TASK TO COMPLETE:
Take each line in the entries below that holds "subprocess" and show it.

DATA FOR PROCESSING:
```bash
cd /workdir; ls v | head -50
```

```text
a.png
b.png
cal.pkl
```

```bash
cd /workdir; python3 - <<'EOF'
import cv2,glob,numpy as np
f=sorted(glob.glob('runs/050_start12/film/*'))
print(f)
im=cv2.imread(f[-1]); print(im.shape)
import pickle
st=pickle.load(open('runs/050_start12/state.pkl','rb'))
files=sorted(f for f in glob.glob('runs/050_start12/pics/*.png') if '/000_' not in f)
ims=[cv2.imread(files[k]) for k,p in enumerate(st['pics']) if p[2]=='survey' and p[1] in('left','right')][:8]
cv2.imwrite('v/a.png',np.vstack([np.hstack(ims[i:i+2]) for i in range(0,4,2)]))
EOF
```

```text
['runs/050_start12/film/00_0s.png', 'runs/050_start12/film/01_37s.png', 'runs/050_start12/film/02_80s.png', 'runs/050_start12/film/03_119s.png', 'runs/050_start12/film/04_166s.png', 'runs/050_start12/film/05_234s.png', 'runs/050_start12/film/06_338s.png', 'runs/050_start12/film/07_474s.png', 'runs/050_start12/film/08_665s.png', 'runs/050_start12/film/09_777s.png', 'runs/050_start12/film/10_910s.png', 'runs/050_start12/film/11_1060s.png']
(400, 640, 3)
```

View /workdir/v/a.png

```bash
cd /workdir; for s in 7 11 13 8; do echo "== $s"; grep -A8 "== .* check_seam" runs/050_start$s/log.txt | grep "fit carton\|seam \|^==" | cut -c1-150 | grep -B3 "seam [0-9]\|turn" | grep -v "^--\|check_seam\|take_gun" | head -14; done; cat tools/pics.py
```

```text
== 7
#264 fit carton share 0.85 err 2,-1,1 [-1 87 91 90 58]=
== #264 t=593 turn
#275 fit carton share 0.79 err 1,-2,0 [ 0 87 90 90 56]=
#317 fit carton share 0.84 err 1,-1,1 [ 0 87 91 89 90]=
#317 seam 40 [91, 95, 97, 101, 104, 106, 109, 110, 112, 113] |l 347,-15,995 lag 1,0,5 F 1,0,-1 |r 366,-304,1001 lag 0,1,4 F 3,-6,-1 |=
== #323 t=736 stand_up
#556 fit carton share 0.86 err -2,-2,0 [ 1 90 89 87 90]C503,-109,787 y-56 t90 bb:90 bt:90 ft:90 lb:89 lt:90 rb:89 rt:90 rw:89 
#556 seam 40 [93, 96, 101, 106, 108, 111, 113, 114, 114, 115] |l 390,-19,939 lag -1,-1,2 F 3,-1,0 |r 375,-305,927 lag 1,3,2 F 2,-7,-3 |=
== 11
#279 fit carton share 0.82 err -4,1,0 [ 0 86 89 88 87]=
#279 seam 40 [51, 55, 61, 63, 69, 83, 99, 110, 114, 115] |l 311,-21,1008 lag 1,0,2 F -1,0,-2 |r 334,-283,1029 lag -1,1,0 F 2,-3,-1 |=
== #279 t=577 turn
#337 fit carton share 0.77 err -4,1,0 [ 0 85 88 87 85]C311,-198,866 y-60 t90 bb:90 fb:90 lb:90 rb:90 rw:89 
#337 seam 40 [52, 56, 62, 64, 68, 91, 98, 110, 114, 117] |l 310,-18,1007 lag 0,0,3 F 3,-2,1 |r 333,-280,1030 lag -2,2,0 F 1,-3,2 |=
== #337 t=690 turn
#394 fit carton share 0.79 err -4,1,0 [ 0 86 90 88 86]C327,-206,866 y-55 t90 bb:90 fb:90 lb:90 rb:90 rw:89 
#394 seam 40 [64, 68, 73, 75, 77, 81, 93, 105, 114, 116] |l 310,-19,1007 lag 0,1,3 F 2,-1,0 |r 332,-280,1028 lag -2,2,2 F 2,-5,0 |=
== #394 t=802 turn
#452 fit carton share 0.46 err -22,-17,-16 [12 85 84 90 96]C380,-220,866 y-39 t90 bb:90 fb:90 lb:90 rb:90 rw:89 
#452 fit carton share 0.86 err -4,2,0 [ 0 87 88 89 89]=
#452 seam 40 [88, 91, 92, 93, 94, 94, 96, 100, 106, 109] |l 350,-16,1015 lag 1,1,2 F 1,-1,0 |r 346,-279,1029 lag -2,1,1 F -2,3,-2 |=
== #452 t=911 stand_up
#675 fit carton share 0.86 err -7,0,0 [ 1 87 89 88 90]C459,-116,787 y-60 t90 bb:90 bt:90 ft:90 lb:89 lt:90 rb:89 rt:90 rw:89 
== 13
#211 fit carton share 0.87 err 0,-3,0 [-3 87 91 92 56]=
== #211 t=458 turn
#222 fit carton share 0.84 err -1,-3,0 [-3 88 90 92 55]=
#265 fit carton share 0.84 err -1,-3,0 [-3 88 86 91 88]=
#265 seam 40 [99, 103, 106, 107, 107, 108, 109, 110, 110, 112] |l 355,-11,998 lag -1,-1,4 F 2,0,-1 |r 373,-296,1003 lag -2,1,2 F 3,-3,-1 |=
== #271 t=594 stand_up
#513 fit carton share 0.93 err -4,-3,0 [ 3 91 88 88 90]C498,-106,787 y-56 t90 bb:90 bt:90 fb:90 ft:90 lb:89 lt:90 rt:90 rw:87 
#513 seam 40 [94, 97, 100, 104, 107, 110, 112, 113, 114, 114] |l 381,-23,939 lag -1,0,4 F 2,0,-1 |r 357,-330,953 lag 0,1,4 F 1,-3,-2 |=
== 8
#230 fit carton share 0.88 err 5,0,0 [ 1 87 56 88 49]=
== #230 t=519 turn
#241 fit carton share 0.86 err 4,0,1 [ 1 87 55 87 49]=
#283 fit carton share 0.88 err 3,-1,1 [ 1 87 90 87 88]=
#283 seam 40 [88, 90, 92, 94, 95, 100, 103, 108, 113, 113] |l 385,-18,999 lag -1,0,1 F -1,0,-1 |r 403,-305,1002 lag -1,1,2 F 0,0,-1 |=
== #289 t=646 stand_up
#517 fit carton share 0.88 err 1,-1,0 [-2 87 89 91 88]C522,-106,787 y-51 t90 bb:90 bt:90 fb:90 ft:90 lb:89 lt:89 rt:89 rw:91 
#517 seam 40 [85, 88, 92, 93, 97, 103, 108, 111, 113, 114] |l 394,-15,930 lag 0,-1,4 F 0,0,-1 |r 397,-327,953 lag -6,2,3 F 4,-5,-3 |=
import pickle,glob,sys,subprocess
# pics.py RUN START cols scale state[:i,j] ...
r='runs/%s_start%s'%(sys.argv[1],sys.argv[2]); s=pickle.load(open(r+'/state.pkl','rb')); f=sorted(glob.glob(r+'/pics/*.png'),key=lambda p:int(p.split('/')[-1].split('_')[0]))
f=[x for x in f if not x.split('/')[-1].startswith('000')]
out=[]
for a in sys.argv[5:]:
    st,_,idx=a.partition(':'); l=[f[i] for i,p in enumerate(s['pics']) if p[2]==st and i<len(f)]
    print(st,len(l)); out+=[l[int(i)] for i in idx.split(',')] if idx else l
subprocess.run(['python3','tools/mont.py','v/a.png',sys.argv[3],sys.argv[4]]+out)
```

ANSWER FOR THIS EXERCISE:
import pickle,glob,sys,subprocess
subprocess.run(['python3','tools/mont.py','v/a.png',sys.argv[3],sys.argv[4]]+out)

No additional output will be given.